Anche a Noto migliaia di fedeli per il rito dell´apertura presieduto da Mons. Antonio Staglianò. La comunità diocesana si è ritrovata per questo momento significativo che mette al centro la misericordia di Dio offerta in Cristo ad ogni uomo, con l´impegno di tutta la Chiesa di incarnare in mezzo agli uomini l´amore cristiano, attraverso il Vangelo. Da tutti i dodici comuni della diocesi presenze numerose di fedeli che non hanno voluto mancare all´appuntamento. Il vescovo, Mons. Antonio Staglianò, ha officiato la solenne concelebrazione in Cattedrale.

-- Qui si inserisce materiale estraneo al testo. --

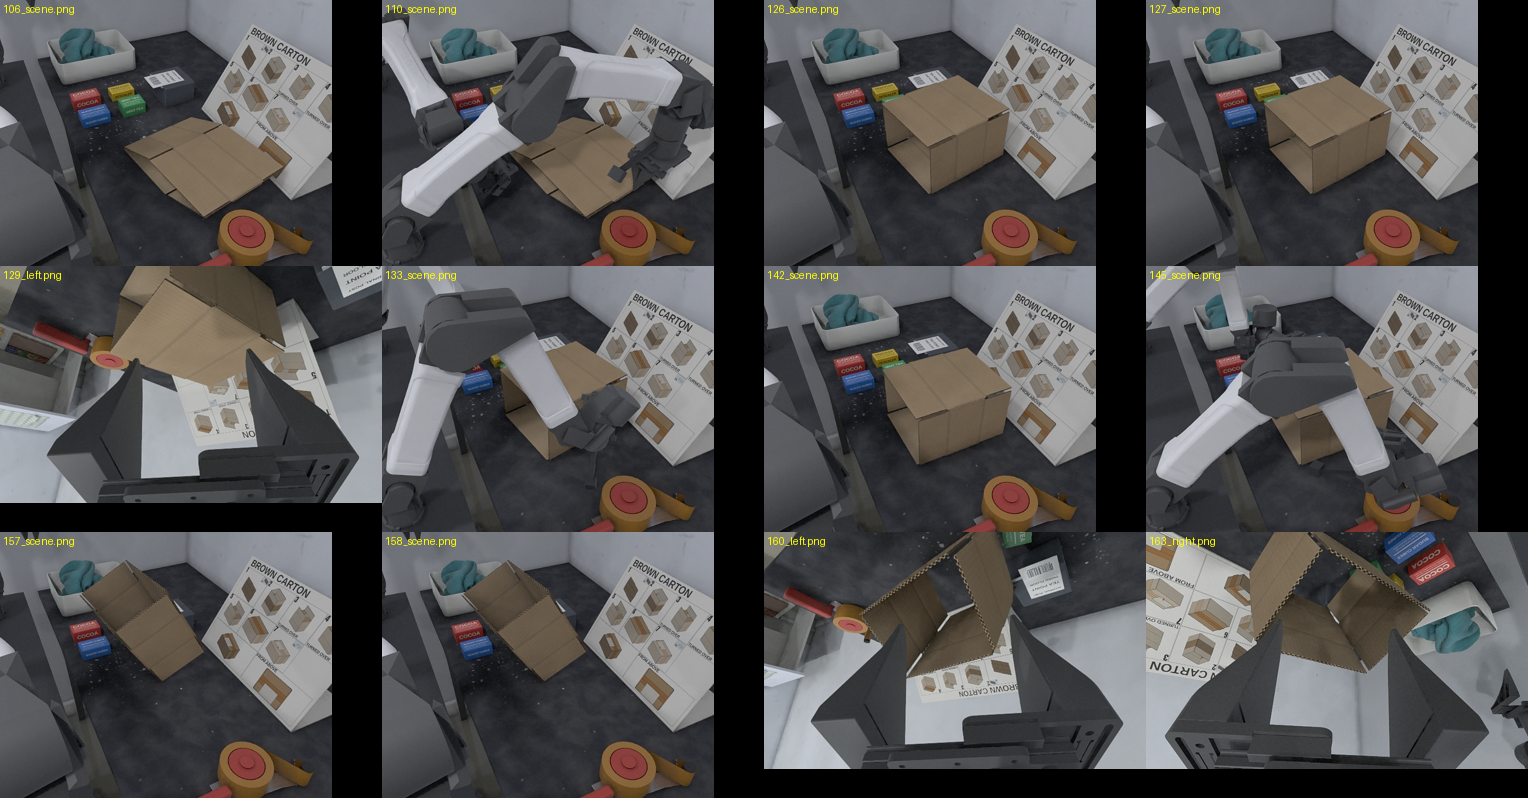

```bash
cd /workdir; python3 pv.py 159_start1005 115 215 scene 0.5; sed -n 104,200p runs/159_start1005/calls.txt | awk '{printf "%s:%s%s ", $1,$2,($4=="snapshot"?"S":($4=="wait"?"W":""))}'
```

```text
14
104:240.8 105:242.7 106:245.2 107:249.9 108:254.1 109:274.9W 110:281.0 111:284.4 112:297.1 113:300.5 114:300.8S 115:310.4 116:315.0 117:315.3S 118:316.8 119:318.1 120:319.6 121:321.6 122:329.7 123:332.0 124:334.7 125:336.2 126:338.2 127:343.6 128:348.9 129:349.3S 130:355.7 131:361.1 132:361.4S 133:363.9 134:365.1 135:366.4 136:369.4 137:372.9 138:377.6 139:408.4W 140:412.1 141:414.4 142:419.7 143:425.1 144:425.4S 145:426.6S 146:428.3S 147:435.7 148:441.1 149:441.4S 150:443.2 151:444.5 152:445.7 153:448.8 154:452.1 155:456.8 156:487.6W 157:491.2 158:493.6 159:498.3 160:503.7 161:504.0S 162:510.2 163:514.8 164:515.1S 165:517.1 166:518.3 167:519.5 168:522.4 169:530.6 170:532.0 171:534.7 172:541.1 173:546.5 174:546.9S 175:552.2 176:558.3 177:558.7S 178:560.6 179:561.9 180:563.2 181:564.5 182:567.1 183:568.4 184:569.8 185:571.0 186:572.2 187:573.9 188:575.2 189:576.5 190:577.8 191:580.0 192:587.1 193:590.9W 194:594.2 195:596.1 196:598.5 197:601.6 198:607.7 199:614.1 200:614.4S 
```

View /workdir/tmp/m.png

Il rito dell´apertura si ripeterà lunedì alle 18.30 a Modica quando il vescovo Mons. Staglianò aprirà la Porta Santa della Basilica della Madonna delle Grazie, scelta per vivere il Giubileo e lucrare le indulgenze. La Comunità cristiana, con i sacerdoti e le religiose, si radunerà alle ore 18,30 nella chiesa del Carmine in Piazza Matteotti. Sarà letta la Bolla d’indizione del Giubileo e proclamato un brano del Vangelo. Muoverà quindi la processione penitenziale alla volta del Santuario. Giunti davanti alla Basilica il Vescovo aprirà la Porta Santa e nella chiesa, completamente vuota, entrerà il Vescovo portando l’Evangeliario e a seguire il Popolo di Dio. Seguirà una solenne Concelebrazione, dopo aver fatto memoria del Battesimo.

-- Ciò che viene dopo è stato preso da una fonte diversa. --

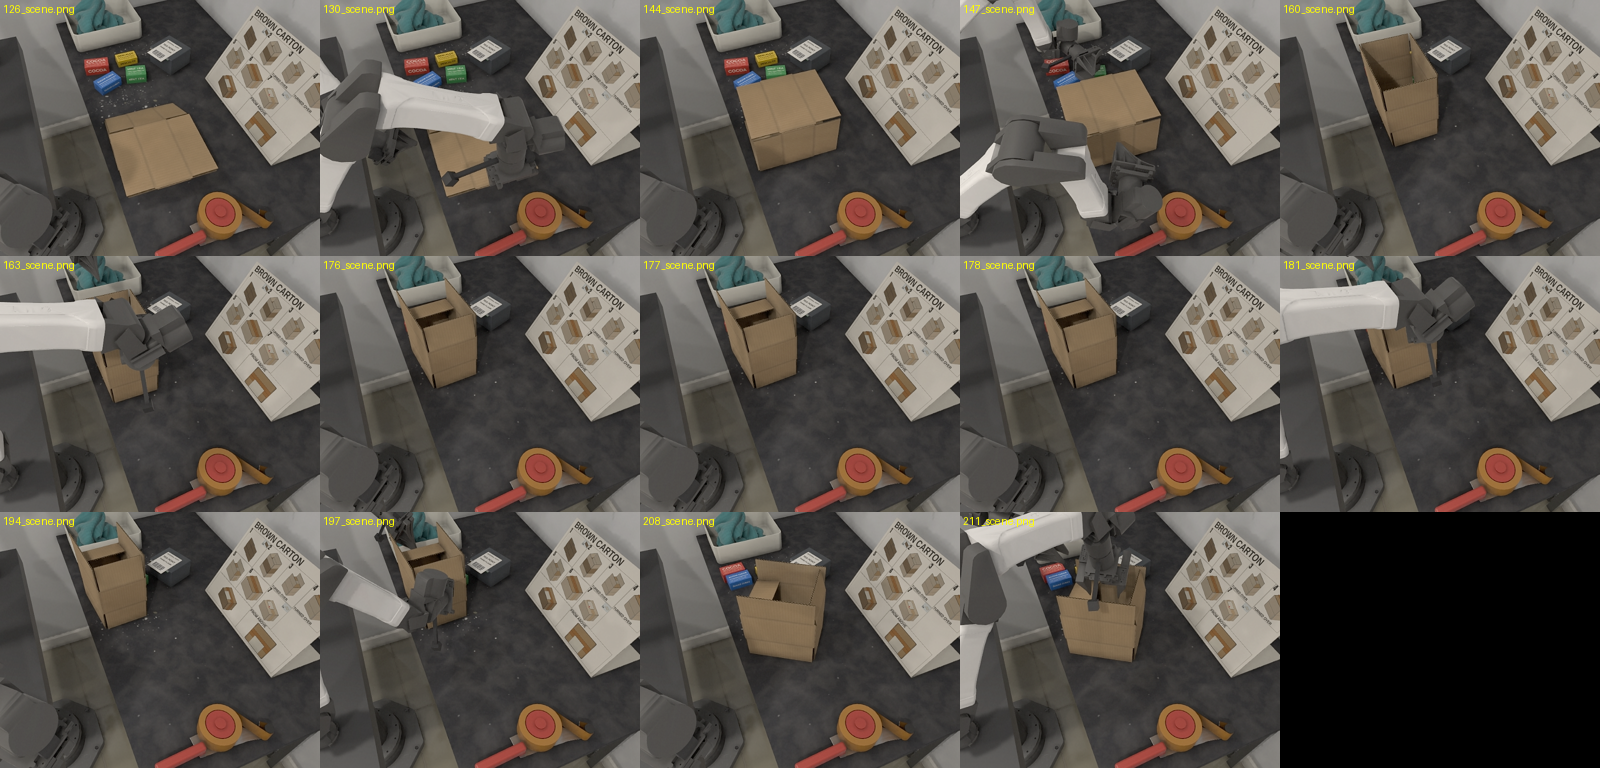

Ma non ci saranno solo le chiese delle cattedrali o del vicariato per Modica ad aprire perchè nella diocesi di Noto ci saranno porte sante come quelle del Boccone del Povero di Modica, delle Camilliane di Ispica, del Convento del Rosario di Scicli, la Mensa San Vincenzo de’ Paoli di Avola, maturata come prolungamento della mensa eucaristica. La Porta santa che si apre al Centro Agape di Pachino (rimando ai Piccoli fratelli di Modica, a Shalom di Scicli, ai Superabili di Avola) diventa proposta di percorsi di cammino comune con i diversamente abili abbattendo barriere e pensando al «dopo», quando vengono a mancare le famiglie. Ancora alla Casa don Puglisi di Modica, mentre la Casa Tobia di Noto offre vie di misericordia nel ricordo di Mons. Nicolosi e nella semplicità dei piccoli del Vangelo che la abitano. Sulla città si apre lo sguardo della misericordia con la Porta santa del cantiere educativo «La fontana del villaggio» di Pozzallo per ritrovarne l’anima, come amava dire La Pira. E a Rosolini sono le strade l’attenzione.